Starvation, a prolonged lack of food, triggers complex metabolic adjustments to ensure survival. This occurs when energy intake falls below the level required for basic bodily functions. The body prioritizes and switches between different internal fuel sources, adapting its metabolism to conserve energy and sustain essential processes. This allows humans to endure periods without food by strategically utilizing stored nutrients.
Immediate Energy Reserves
In the initial hours of insufficient food intake, the body first uses glucose, its most readily available energy source. Glucose is primarily stored as glycogen, a complex carbohydrate, in the liver and muscles. Liver glycogen maintains stable blood glucose levels for the brain and red blood cells. Muscle glycogen fuels the muscles for local activity.
These limited glycogen reserves typically deplete within 24 to 48 hours of continuous food deprivation. Once liver glycogen stores are exhausted, the body must find alternative ways to produce glucose for the brain and other glucose-dependent tissues. This depletion marks a significant metabolic shift, moving the body beyond its immediate carbohydrate reserves.
The Shift to Fat Metabolism
As glycogen stores diminish, the body transitions to using fat as its primary energy source. Fat is stored in adipose tissue as triglycerides, which are highly efficient energy reserves. These triglycerides break down into fatty acids and glycerol for energy production. Fatty acids become the main fuel for most tissues, sparing any remaining glucose for the brain.
During this stage, ketogenesis occurs in the liver. When glucose is scarce, the liver converts fatty acids into ketone bodies (e.g., acetoacetate, beta-hydroxybutyrate). These water-soluble molecules cross the blood-brain barrier, providing an alternative fuel source for the brain and other organs that typically rely on glucose. This adaptation reduces the brain’s reliance on glucose, thereby conserving protein stores. Ketone bodies typically become a significant brain fuel after two to three days of fasting, with levels rising during prolonged food deprivation.
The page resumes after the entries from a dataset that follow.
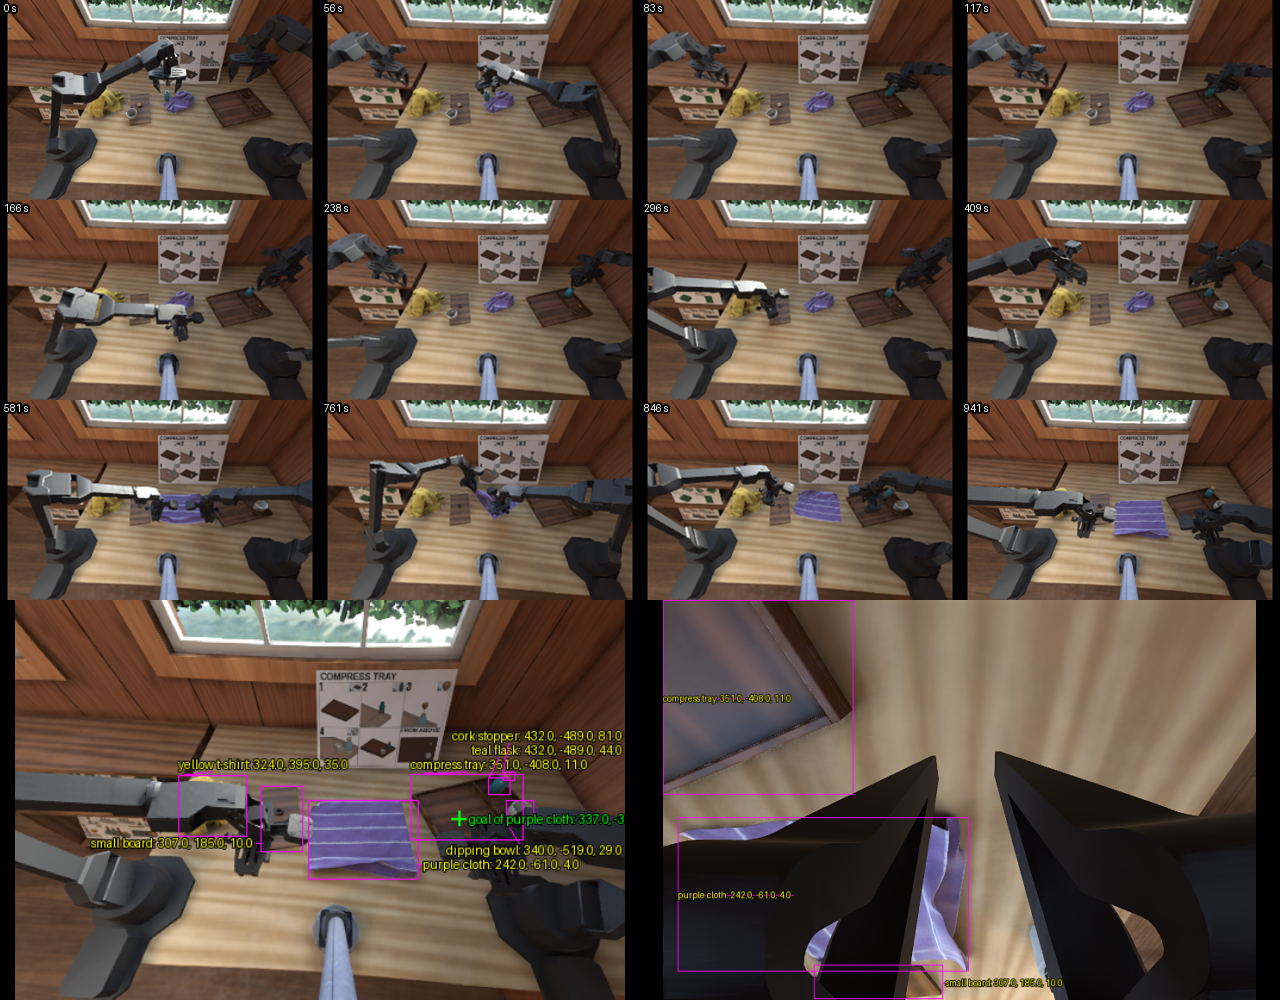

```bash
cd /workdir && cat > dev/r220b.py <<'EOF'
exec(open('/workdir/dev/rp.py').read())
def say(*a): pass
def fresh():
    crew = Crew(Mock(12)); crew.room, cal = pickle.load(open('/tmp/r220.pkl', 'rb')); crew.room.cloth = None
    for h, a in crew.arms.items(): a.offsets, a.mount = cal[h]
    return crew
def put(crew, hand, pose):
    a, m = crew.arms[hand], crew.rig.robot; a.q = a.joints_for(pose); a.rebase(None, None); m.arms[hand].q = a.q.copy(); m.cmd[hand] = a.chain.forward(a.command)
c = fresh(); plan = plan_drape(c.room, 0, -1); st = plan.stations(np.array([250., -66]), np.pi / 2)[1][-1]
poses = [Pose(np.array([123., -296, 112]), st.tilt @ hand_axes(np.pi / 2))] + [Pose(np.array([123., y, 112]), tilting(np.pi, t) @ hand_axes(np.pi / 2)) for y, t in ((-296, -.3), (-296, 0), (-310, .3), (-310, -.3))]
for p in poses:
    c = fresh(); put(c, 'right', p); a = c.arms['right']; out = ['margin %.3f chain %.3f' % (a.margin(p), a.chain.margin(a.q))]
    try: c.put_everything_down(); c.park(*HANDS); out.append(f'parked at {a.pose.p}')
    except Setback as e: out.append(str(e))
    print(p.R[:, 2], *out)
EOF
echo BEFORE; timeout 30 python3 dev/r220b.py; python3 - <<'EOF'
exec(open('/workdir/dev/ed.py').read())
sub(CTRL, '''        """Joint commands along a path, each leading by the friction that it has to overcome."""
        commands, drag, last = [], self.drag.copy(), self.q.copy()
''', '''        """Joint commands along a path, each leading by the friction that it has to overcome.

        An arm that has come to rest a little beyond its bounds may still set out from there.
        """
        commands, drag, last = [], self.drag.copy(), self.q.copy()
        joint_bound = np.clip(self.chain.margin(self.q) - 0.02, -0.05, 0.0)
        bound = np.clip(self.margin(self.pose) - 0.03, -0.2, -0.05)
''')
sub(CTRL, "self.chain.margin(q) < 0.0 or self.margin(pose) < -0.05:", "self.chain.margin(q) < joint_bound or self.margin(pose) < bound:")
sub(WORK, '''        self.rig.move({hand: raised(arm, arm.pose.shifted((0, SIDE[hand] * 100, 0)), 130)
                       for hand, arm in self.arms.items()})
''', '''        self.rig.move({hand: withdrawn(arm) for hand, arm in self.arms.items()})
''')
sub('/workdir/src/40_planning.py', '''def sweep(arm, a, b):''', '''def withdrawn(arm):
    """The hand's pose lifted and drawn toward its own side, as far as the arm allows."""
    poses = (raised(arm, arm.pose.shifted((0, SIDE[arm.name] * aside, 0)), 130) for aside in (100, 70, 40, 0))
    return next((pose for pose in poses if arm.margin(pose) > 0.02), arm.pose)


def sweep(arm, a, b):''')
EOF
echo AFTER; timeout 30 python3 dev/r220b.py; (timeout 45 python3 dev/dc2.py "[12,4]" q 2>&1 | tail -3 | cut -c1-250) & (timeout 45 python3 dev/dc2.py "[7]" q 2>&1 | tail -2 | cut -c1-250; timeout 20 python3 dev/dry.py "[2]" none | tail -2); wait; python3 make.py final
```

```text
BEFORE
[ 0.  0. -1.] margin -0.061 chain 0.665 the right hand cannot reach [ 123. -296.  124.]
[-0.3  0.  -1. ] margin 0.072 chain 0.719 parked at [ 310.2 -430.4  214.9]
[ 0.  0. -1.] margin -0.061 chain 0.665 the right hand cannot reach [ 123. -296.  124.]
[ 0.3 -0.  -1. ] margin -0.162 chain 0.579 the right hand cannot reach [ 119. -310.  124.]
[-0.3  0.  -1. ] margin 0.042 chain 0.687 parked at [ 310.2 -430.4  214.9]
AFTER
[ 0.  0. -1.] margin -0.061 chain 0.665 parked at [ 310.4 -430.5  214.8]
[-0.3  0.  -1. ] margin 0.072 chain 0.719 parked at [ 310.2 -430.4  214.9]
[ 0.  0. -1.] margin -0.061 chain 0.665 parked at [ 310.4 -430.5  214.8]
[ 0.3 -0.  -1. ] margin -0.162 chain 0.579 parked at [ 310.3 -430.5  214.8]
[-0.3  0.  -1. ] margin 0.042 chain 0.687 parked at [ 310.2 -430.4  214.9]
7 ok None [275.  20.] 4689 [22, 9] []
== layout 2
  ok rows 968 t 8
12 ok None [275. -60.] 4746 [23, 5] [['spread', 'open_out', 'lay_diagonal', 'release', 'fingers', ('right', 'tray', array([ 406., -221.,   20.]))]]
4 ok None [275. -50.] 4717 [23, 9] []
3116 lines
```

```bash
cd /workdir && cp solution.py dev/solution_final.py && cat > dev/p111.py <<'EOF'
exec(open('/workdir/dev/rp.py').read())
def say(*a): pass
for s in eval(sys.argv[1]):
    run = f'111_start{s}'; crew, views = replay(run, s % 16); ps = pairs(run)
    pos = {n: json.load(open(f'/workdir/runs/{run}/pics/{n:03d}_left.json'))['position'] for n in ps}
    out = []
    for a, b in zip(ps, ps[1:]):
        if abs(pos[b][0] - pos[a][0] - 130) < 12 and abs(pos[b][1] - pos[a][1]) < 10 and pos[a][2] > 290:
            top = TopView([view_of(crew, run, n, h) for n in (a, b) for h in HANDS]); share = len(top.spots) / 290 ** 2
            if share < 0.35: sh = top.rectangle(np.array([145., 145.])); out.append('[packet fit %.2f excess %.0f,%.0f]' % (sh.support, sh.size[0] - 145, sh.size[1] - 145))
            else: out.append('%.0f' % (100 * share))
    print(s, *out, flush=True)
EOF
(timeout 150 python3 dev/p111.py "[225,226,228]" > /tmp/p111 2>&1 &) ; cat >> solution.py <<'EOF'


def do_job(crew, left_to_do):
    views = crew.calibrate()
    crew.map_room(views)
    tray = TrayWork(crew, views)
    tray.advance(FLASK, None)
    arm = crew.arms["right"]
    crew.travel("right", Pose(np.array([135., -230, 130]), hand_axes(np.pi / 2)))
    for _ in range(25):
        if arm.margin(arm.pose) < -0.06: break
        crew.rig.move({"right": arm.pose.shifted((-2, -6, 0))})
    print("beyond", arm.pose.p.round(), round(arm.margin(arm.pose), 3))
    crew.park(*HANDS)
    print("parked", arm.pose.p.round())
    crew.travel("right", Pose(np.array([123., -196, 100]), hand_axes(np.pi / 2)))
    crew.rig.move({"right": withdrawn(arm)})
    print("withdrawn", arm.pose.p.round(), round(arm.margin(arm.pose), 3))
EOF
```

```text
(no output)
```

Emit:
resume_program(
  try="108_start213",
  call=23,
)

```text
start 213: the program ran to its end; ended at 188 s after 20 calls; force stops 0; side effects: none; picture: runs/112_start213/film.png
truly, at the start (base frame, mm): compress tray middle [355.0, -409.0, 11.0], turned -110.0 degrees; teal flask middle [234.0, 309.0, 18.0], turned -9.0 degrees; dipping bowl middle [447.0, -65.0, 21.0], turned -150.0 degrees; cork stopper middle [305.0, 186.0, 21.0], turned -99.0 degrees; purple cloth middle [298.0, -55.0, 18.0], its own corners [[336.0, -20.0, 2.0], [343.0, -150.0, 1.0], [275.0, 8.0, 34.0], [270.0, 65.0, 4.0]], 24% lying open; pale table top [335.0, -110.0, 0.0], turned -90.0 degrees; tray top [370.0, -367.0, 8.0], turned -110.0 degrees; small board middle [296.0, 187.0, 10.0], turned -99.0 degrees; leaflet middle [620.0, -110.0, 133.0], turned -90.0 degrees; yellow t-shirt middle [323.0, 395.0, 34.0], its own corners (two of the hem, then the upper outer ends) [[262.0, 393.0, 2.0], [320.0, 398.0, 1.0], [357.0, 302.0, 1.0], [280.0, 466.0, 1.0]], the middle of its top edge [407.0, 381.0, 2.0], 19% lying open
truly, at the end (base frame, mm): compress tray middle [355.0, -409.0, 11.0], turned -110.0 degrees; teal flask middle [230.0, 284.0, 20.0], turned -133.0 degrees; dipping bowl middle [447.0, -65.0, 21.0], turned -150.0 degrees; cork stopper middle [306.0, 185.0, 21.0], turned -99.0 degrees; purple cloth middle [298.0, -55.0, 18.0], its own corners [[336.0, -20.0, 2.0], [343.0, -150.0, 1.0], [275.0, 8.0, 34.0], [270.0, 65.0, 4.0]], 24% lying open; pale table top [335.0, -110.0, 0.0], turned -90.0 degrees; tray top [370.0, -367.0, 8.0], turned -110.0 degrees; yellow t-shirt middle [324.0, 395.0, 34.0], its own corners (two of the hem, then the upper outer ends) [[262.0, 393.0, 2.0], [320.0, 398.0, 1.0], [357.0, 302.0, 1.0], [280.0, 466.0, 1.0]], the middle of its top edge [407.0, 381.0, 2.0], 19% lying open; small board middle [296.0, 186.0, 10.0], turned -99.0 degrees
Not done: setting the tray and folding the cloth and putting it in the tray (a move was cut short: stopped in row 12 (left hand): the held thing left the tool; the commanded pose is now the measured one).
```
Protein Breakdown: A Critical Stage
While fat serves as the primary energy source during starvation, the body eventually breaks down its own protein when fat reserves become severely low. This process primarily affects muscle tissue, which is a substantial protein reservoir. Amino acids released from muscle protein are transported to the liver for gluconeogenesis, converting them into new glucose molecules.
This glucose is essential for functions that cannot readily use fat or ketones, such as certain brain cells and red blood cells. While this mechanism helps maintain glucose levels, it comes at the expense of muscle mass. The breakdown of protein leads to muscle wasting, impacting physical strength and overall bodily function. This stage signifies deeper energy depletion, as the body sacrifices functional tissue to sustain life-sustaining processes.
Body’s Adaptations to Prolonged Starvation
The body implements broader physiological adaptations to cope with prolonged starvation. A decrease in the metabolic rate reduces overall energy expenditure to conserve resources. This slowdown affects various bodily functions, contributing to lethargy and reduced activity.
Hormonal changes also orchestrate these metabolic shifts. Insulin levels, which promote energy storage, decrease, while hormones like glucagon, epinephrine, norepinephrine, and cortisol, which mobilize stored energy, increase. Thyroid hormone levels also tend to decrease, further reducing the metabolic rate. These adjustments prioritize energy distribution, ensuring organs with stringent glucose requirements, such as the brain, receive a sustained supply, even if other tissues adapt to alternative fuels.